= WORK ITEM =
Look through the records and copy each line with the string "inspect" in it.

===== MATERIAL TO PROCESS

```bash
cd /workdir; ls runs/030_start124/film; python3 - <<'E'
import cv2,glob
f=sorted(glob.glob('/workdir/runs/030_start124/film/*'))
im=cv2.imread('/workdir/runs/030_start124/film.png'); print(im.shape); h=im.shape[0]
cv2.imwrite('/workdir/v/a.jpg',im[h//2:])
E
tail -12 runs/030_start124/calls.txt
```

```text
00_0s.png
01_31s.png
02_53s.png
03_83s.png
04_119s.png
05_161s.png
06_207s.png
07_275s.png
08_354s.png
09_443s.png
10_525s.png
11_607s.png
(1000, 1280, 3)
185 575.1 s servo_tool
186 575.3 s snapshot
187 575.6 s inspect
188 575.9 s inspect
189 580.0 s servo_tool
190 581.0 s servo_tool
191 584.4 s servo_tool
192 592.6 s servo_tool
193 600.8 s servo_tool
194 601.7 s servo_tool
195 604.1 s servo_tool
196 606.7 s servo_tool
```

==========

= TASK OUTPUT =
187 575.6 s inspect
188 575.9 s inspect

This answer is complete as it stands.